MM to the rescue

Just when I thought I was going slightly batty…ok, I may be, but aren’t we all a little bit batty? And I thought I was doing something seriously wrong with the baby MM jumps in with his two cents worth.

Last week baby was sleeping so beautifully. 7 hours solid. She was the most perfect little floss we could ask for and then this week I’ve been going a bit around the twist. It’s just the last few days really. “Jade” hasn’t been sleeping well I’m up multiple times a night rather than once, she’s not been her usual little piggy self, we’ve had crying and fussing and a bit of a cranky baby. Not all the time, just enough to make me wonder what I’m doing wrong.

MM in his usual awesomeness reminds me I’m doing fine, babies are like that.

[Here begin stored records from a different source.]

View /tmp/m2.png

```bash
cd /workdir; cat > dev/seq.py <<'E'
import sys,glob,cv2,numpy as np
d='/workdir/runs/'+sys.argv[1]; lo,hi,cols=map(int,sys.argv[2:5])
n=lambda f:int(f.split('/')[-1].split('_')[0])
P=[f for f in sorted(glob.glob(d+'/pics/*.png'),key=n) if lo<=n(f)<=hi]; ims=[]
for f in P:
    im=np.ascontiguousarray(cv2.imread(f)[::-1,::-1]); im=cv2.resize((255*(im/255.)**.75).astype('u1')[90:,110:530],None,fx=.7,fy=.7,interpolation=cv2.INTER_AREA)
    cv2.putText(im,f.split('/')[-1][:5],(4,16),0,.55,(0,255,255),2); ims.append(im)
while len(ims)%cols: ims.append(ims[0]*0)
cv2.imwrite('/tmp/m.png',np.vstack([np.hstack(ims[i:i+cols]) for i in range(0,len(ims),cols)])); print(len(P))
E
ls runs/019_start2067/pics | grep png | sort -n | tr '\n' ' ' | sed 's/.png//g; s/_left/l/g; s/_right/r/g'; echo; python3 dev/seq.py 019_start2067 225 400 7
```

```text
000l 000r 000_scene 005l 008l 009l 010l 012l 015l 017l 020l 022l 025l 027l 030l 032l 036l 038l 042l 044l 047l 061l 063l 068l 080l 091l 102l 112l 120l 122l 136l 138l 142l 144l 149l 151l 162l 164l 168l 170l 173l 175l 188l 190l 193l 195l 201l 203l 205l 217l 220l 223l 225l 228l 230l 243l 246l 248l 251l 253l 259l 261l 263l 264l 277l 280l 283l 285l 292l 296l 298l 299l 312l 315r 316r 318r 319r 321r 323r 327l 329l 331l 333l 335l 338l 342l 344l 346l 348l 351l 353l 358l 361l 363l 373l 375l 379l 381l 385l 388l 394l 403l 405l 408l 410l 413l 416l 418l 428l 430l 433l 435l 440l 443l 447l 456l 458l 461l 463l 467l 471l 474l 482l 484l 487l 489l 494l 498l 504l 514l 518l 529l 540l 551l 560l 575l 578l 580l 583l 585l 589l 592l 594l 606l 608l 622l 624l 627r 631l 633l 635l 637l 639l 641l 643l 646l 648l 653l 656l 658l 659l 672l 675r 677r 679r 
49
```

Still I wonder, until tonight….the amazing MM asks how old she is. Seems simple right. She is exactly 4 months today. But in weeks, she’s 17. That’s the perfect age to have a “wonder week”. So off we go to our wonder week information and guess what?! Miss J ticks a lot of boxes. She’s trying and almost succeeding in putting things in her mouth, she’s better able to grasp her rattle and shake it around, stops during a feed when she’s done and push away, and is starting to respond more to her name. All things she should be doing at her age. There’s more and I guess we’ll look forward to seeing them soon.

Yah!! I’m not going mad.
I’m not doing something wrong.
Bubs is just having a big mental growth week. So much must be going on in her little head, no wonder she’s a bit cranky.

I can go to sleep knowing that when she wakes me up for the 5th or 6th time during the night, it’s going to pass and hopefully within the week we should have our beautiful sleeper back again.

MM, thank you so much for having the mental clarity to work this out. I must be so tired to not have seen that one for myself. What would I do without you? Thank you for supporting me and helping me in my tired delirium to see the light at the end of the tunnel.